I just had to share my thanks post-birthday….
Thank you SO SO much for the birthday messages yesterday! I loathe self-deprecation with a passion, but I feel so humbled – I don’t think I am deserving of so many lovely words, but I wanted to offer a few of my own in an attempt to say thank you.
May God bless each and everyone one of you that has remembered me, whether through an actual and direct message, or those silently reading this and who remembered me in their mind.
Words cannot describe how much of a joy it is to be a part of a team, ministry, department, group and family.
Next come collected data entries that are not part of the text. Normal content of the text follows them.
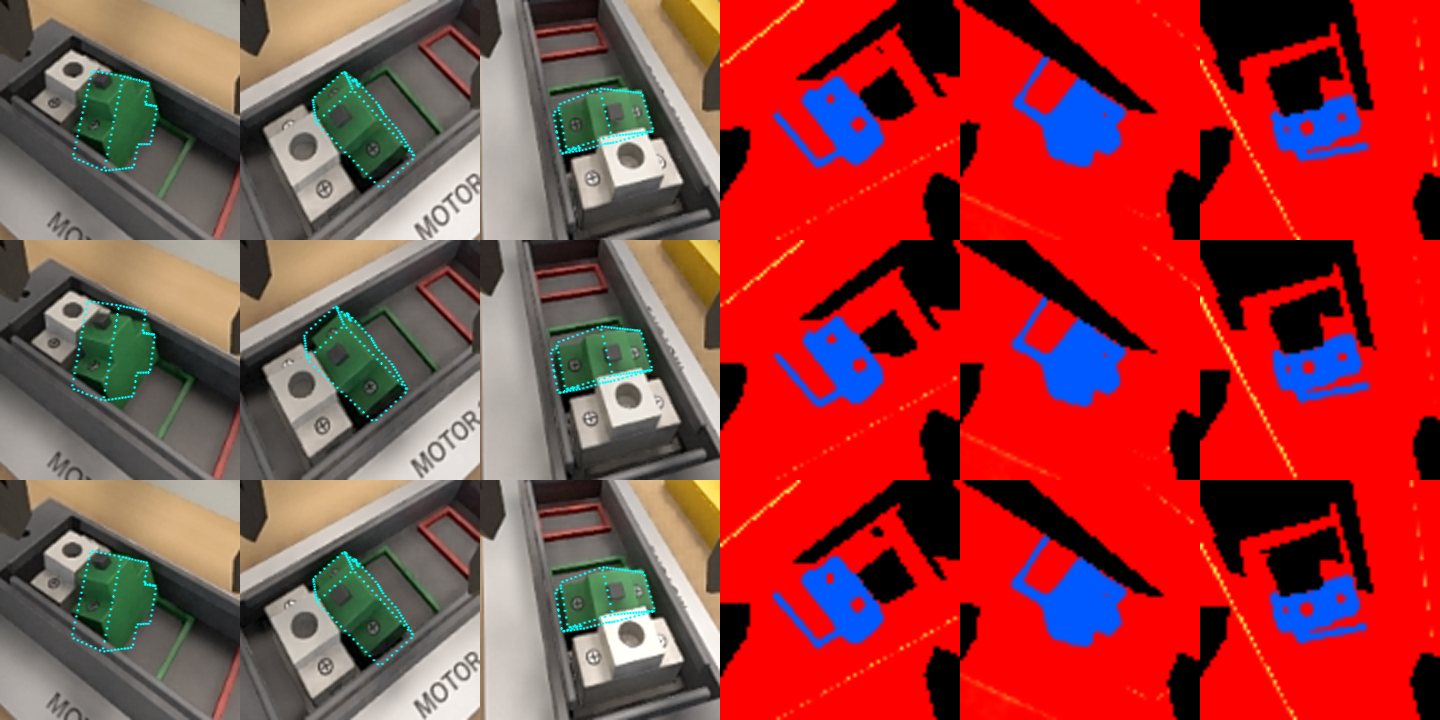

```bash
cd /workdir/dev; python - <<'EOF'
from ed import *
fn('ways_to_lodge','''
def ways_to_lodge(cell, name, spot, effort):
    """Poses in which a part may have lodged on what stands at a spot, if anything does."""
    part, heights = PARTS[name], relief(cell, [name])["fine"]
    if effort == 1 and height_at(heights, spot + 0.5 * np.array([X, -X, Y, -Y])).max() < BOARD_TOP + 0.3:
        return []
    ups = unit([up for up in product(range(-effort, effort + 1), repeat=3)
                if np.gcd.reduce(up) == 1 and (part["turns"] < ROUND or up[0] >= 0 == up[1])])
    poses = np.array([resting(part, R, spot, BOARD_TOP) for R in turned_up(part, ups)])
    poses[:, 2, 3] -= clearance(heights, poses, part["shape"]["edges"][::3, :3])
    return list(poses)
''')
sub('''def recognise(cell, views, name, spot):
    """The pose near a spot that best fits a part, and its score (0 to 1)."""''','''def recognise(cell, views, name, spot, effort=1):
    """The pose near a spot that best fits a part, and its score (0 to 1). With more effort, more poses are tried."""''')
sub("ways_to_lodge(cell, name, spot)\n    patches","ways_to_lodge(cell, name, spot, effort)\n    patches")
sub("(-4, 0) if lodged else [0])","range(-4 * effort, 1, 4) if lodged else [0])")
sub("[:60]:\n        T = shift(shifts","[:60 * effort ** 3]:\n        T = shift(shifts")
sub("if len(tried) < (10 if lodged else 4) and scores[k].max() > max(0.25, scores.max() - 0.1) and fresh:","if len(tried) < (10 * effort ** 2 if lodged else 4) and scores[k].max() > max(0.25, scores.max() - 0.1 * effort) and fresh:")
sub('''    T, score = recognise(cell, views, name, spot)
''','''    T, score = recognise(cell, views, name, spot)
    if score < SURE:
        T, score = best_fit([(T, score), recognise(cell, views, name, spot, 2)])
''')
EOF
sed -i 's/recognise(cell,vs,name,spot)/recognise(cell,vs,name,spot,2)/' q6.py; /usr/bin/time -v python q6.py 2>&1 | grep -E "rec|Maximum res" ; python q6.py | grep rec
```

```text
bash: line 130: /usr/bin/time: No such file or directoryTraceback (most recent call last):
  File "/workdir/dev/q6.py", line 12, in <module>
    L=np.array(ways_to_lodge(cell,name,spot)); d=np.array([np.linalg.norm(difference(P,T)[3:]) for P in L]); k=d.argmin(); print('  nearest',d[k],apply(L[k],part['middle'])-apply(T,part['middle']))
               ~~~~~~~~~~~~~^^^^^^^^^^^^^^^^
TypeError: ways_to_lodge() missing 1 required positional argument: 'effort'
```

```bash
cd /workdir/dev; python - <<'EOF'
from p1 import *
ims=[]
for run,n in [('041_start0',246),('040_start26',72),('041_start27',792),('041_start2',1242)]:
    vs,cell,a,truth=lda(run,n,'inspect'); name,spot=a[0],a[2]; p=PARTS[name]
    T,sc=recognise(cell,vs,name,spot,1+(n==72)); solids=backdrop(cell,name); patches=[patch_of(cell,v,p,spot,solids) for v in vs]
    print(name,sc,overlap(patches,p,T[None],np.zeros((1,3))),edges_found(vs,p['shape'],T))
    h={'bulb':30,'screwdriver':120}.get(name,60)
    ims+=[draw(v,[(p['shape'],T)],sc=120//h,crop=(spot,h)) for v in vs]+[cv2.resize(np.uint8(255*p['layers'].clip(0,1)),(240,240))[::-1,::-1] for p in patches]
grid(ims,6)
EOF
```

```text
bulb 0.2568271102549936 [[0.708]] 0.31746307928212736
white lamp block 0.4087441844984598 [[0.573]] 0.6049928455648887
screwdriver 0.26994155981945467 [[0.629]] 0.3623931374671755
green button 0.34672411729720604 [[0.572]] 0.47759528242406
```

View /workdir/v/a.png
Ushering triggered a desire to do more for God, a passion to spend more time in prayer, and a yearning to understand more about His word.
And it was through Ushering, that God opened my eyes to the need evangelise.
All the reasons I had for why I could and would never witness – The Fear, The Self-ishness, The Ignorance – it all dissipated on that fateful day when I walked into my first meeting. The fear of rejection, fear of people, fear of persecution. Being too busy, too shy, too tired. Not knowing what to say, not knowing how to say it and not knowing who would listen.
I thank God that He has opened my eyes to the importance of sharing Jesus with others, that it is not the reserve of the select few, but that a girl with a high concentration of energy and enthusiasm can be used to bring the gospel of peace to a dying soul – whether in church, on the train, at work and in my own home.
At 25 years, I have been thinking about my legacy, and what God wants me to do for Him and His Kingdom, and my prayer for myself and for us is that I/we will remain teachable and true Bereans.
Open to correction and gracious when correcting.
Patient to teach and humble when taught.
I am learning that God’s love language is obedience, so I pray that God helps us to honour His word above our sacrifices.
Because at the end of it all, it’s all about being rooted in Christ and getting more souls into His Kingdom. I pray that we will continue to edify each other in the things of God, and that He alone will be glorified in all we do.